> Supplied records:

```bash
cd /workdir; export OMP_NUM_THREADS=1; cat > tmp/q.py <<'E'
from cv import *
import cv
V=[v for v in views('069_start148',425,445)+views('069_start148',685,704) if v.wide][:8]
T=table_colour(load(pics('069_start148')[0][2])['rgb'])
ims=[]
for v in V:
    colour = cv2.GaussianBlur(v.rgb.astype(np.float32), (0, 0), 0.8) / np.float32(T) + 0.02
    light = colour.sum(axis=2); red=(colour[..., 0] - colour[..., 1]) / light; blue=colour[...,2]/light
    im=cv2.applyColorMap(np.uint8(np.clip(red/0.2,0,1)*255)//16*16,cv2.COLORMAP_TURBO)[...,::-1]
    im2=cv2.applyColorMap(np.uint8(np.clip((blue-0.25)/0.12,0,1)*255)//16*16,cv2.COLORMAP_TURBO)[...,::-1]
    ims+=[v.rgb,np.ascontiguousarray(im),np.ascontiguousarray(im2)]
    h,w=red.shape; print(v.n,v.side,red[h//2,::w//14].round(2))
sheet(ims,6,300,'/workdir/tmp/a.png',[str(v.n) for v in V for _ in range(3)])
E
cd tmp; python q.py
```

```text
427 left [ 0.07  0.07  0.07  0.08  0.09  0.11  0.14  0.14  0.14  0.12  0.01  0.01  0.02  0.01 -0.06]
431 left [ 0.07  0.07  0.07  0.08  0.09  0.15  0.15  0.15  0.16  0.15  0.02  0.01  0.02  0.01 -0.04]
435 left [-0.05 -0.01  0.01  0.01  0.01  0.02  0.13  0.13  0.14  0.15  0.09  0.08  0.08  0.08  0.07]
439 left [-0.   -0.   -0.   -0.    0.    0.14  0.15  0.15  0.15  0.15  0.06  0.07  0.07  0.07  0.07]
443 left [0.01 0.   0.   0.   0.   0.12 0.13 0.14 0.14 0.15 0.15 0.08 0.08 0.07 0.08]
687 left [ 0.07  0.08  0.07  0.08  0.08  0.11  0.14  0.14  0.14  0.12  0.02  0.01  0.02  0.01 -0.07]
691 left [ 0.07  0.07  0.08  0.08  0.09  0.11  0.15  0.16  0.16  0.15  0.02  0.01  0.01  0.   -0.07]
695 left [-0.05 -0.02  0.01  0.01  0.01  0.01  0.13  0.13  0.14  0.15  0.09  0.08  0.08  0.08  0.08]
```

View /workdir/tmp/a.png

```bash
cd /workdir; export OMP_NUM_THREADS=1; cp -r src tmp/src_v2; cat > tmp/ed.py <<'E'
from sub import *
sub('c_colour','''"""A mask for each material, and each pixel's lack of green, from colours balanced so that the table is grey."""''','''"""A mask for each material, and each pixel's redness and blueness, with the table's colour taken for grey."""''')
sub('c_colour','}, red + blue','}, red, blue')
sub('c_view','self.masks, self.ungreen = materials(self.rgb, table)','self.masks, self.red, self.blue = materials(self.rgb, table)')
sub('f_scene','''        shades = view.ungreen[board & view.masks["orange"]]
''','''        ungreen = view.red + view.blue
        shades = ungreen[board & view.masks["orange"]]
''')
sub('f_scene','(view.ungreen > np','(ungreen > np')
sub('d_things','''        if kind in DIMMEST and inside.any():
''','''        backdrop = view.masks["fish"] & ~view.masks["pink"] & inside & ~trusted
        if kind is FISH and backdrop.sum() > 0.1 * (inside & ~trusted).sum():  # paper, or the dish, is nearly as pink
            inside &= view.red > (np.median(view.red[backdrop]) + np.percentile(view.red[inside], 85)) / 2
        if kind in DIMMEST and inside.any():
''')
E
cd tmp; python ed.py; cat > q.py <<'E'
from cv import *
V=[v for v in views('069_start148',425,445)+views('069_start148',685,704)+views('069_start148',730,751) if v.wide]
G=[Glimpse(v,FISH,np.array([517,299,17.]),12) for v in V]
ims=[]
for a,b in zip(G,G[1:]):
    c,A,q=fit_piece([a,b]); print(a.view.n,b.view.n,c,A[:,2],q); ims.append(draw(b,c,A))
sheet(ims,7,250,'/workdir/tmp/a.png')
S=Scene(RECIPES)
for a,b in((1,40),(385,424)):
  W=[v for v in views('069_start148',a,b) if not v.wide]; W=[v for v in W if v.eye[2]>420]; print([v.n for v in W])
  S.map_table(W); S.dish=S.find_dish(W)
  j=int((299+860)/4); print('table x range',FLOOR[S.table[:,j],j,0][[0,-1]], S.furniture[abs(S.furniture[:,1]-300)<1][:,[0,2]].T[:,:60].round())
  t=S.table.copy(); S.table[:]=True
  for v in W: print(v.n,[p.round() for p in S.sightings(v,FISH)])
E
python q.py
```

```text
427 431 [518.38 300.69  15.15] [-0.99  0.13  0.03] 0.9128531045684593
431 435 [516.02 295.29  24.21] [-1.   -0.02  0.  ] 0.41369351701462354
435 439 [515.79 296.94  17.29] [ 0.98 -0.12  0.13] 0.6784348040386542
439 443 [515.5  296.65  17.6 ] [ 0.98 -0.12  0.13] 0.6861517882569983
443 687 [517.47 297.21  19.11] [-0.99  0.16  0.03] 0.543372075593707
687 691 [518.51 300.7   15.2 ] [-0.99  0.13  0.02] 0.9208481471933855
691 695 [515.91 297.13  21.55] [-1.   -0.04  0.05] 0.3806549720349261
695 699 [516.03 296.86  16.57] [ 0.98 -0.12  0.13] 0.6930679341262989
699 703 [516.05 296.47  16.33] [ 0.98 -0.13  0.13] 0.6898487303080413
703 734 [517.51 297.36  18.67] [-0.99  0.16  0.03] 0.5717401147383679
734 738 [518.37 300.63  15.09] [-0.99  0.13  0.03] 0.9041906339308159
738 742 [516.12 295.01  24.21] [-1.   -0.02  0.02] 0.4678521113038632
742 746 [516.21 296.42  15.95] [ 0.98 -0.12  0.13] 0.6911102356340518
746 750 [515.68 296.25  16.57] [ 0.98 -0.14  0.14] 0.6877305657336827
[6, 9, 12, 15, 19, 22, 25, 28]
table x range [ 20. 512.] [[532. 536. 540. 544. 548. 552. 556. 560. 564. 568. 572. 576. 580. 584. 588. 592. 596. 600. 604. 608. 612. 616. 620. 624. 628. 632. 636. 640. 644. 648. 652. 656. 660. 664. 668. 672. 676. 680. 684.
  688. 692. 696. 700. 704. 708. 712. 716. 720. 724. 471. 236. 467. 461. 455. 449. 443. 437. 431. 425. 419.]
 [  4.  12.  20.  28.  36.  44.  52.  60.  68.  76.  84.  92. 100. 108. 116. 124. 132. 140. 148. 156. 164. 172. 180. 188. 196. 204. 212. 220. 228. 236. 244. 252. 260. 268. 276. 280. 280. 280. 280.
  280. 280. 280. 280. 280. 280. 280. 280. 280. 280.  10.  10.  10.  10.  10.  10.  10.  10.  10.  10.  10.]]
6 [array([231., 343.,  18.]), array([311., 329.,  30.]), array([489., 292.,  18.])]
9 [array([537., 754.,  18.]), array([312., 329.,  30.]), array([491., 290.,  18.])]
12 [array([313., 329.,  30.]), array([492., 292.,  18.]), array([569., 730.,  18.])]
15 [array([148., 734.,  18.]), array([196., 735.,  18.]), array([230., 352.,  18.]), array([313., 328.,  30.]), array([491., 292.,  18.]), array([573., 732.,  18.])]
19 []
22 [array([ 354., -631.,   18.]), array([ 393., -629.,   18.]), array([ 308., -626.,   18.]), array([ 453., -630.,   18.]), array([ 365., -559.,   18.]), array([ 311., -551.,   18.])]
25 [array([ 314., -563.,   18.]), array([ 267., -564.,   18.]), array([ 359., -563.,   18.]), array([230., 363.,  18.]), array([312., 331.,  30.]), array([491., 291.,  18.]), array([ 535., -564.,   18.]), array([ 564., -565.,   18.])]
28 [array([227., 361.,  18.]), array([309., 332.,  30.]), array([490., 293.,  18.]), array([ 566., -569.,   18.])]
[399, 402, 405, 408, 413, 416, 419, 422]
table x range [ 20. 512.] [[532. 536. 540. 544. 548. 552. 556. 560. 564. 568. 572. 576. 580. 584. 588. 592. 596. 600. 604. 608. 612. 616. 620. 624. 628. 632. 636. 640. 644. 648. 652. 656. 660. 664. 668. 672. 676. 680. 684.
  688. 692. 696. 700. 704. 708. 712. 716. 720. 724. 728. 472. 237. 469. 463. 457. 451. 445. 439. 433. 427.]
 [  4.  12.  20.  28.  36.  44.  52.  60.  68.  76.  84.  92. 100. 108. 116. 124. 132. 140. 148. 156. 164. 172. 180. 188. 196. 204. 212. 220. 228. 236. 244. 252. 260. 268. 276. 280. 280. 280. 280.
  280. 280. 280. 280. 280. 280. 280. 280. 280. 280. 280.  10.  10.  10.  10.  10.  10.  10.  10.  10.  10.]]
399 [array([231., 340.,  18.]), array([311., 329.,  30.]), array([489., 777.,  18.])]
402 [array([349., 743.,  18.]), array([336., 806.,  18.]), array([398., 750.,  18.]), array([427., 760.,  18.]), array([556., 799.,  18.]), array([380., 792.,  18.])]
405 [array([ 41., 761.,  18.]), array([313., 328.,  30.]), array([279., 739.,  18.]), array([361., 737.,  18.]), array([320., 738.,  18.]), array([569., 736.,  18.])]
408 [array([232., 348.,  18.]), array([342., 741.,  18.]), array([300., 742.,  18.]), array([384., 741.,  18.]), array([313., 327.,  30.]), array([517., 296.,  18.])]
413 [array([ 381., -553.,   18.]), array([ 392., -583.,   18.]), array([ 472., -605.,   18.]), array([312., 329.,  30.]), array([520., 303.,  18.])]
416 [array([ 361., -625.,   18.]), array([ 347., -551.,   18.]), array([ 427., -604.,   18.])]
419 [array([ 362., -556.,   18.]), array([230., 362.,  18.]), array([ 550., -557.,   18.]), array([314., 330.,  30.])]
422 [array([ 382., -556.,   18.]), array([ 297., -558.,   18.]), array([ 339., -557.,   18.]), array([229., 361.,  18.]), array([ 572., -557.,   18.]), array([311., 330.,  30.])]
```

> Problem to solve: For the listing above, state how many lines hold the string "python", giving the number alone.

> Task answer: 3